Other work, however, cannot be performed in the home. “For some of our other work that is classified, we needed a facility, and we in fact have a facility capable of handling classified work in the Washington, D.C. area,” Saydjari noted.
Thus far, CDA primarily has served the DoD, but the company is in discussions with prospective private-sector clients. It started with the defense sector because it was familiar territory and because the department has been living with the cyber security problem for the past 30 years. More recently, Saydjari said there has been an increasing understanding of what’s needed by the private sector, so the timing is right to branch out.
The company has a very aggressive mission, but that doesn’t necessarily translate into revenue goals and other measures of growth. Although security metrics are difficult to measure, CDA’s bottom line is linked to mission – it intends to reduce the national cyber security risk by half in the next five years. “If it takes a company of this size to do it, we will be this size,” Saydjari said. “If it takes a company 10 times this size to do it, we’ll do that.”
CDA doesn’t yet belong to an industry association, but it operates in the information assurance industry, which Saydjari characterizes as immature. He gets no argument from Jeff Stapleton, founder and president of the Information Assurance Consortium, one of a handful of industry associations. Thus far, membership consists of a small group of small businesses, individuals, and similar organizations that serve as liaisons, and the composition of the industry remains unclear.
“I don’t know of any information technology security body that has collected cross-industry information on information assurance,” Stapleton said. “Nobody is measuring it, so nobody really knows.”

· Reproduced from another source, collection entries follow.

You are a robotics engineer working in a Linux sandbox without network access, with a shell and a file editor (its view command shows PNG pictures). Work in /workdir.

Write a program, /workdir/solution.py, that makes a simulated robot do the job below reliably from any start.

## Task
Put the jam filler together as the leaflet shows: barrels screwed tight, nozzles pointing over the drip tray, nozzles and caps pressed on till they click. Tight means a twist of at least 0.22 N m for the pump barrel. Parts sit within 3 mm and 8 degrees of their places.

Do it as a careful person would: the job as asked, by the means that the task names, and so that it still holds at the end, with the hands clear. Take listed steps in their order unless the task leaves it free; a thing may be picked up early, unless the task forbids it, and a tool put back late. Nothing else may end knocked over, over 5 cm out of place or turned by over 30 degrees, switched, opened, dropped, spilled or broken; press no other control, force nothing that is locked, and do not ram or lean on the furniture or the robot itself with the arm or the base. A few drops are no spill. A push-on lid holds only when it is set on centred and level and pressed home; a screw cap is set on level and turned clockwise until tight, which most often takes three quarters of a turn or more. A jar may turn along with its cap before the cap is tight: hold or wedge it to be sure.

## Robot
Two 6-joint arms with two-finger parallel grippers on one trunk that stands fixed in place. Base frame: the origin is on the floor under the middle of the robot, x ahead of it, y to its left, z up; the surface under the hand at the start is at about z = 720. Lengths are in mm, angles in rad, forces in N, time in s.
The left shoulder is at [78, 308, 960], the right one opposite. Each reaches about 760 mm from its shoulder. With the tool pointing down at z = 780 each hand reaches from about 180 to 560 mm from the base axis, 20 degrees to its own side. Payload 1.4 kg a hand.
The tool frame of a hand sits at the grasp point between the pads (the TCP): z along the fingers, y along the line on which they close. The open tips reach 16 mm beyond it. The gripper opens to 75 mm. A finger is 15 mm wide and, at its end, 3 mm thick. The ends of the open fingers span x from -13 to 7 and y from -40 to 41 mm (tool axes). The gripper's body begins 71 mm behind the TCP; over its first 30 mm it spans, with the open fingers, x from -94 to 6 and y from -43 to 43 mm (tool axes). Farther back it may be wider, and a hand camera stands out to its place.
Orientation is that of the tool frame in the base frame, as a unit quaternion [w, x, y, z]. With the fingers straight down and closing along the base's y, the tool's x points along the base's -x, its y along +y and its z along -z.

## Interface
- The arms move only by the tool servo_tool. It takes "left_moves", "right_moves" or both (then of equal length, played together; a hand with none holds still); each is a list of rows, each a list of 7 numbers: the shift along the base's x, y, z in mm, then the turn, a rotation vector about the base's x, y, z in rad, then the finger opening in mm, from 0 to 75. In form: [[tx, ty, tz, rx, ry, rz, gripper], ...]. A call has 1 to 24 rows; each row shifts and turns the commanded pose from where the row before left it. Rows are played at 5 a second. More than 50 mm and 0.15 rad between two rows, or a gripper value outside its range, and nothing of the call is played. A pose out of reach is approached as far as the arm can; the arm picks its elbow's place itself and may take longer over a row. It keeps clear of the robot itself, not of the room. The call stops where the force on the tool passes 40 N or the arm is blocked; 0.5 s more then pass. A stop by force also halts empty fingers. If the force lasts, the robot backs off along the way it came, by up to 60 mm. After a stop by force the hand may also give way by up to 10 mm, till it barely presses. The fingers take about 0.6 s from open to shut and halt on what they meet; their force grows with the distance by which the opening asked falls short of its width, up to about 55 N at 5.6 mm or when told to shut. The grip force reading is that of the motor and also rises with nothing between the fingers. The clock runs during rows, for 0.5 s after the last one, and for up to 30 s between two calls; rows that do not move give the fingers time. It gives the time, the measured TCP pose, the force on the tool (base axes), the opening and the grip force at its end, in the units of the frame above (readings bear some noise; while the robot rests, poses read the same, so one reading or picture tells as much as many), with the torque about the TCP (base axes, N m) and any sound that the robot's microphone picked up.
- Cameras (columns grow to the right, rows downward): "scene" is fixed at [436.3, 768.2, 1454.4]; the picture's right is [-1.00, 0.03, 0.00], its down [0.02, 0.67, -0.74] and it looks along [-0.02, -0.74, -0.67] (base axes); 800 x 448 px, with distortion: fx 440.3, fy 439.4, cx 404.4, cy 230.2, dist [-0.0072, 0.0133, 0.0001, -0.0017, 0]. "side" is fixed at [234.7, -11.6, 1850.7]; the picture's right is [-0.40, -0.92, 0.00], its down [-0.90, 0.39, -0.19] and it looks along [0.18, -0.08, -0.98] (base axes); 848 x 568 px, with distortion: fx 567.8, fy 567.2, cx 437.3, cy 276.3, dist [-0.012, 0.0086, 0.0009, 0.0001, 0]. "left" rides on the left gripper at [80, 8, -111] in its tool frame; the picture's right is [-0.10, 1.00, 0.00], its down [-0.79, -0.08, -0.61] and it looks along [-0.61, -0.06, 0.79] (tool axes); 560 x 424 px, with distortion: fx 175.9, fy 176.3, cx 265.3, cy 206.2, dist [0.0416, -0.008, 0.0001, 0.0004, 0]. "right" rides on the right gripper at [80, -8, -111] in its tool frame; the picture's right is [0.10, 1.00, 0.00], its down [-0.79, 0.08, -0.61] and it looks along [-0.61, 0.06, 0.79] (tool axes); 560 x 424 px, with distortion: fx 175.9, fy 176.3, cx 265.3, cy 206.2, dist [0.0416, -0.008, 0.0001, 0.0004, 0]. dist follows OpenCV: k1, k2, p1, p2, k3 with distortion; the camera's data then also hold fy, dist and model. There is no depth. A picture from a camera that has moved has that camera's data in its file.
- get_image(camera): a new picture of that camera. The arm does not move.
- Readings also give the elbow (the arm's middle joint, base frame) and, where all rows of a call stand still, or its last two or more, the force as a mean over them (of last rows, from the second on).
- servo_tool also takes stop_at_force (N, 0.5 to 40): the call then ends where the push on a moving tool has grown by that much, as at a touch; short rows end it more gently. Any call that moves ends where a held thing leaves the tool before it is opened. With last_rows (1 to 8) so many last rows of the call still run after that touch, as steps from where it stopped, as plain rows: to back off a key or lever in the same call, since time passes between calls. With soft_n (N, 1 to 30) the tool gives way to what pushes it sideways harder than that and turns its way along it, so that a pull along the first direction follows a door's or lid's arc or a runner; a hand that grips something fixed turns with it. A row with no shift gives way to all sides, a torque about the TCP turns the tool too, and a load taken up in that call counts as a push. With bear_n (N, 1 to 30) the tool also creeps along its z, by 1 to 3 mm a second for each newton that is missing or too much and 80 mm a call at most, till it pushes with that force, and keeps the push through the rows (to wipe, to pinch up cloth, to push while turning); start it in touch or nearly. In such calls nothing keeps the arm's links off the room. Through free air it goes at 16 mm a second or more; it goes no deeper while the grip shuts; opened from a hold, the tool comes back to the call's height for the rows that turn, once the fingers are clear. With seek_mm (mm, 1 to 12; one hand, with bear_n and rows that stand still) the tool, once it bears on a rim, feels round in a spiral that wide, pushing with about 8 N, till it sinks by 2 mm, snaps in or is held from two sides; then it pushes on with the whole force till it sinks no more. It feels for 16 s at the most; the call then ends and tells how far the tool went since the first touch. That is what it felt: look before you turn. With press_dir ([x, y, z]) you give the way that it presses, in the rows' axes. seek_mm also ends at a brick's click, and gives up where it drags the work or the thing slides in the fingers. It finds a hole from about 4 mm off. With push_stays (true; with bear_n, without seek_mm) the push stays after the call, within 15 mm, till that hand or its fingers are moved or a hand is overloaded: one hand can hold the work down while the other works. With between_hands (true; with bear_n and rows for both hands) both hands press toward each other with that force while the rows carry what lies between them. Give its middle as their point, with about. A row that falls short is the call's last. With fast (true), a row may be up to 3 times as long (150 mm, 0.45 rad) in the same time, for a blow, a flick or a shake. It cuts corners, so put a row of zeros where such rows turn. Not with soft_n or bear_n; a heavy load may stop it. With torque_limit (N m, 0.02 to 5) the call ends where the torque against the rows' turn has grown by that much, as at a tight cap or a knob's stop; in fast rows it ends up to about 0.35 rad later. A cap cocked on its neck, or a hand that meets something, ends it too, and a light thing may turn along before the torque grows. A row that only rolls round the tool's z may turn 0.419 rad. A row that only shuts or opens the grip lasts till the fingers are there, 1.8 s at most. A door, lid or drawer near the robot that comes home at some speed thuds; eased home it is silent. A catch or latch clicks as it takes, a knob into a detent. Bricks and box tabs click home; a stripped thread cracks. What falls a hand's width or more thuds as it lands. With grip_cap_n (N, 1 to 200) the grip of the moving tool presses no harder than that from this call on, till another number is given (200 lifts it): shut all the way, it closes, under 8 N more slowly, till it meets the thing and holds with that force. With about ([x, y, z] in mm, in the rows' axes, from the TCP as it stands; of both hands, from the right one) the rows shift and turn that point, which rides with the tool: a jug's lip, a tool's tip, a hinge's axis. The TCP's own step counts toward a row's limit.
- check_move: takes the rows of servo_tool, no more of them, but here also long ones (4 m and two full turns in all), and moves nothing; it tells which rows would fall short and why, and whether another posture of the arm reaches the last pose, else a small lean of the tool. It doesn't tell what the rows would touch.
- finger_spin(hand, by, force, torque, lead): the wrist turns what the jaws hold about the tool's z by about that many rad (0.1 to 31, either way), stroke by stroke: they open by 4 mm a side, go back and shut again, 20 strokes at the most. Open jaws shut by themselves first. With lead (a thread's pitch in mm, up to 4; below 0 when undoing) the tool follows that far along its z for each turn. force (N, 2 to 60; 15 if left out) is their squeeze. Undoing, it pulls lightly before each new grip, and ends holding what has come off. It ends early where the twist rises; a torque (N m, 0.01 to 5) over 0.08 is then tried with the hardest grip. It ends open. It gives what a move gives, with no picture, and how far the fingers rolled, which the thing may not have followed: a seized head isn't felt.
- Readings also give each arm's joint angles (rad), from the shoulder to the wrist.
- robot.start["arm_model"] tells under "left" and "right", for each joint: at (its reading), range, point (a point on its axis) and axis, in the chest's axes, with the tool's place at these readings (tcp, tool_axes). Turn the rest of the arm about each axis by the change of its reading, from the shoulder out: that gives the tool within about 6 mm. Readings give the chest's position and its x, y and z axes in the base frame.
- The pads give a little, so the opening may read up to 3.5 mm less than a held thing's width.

In shaping a security policy, Saydjari advises CIOs to look at the risk to their systems, and the ways in which they depend on their information infrastructure to accomplish the corporate mission. As the hacker community evolves into a professional criminal class with a profit motive, it comes in all shapes and sizes, including members of organized crime. More frequent random invasive attacks have given way to fewer targeted attacks, yet they still cause billions of dollars in damage.
In combating today’s threats, Saydjari gives equal weight to sensible policy and technology solutions because both have to work in unison. In his view, technology without policy is useless, and he laments the lack of integrated security solutions.
He said there is no magic tech tool on the market, but a diverse set of mechanisms handling a very narrow portion of the attack space. With several remote locations, CDA encrypts sensitive traffic, places its most sensitive data on separate computers (outside the network), and has developed a secure sharing site.
“What I advocate right now is an intelligent security architectural approach to defending the system, again with respect to the way the mission is accomplished,” he said, “and orchestrating those mechanisms together in a way that coherently defends against attackers.”
In 2002, Saydjari was one of 50 people who wrote a letter to President Bush stating how vulnerable the United States is to a cyber attack. He has called for a cyber “Manhatten Project” to address the threat, which isn’t from terrorists alone. Such a project would require presidential leadership and a multi-billion-dollar investment to bring together the nation’s top scientists and engineers to build a defensive capability – mostly in an open engineering project that is managed as a virtual entity.
“We need robust technology against nation-state adversary attack,” he said, “and that requires concerted government strategic investment.”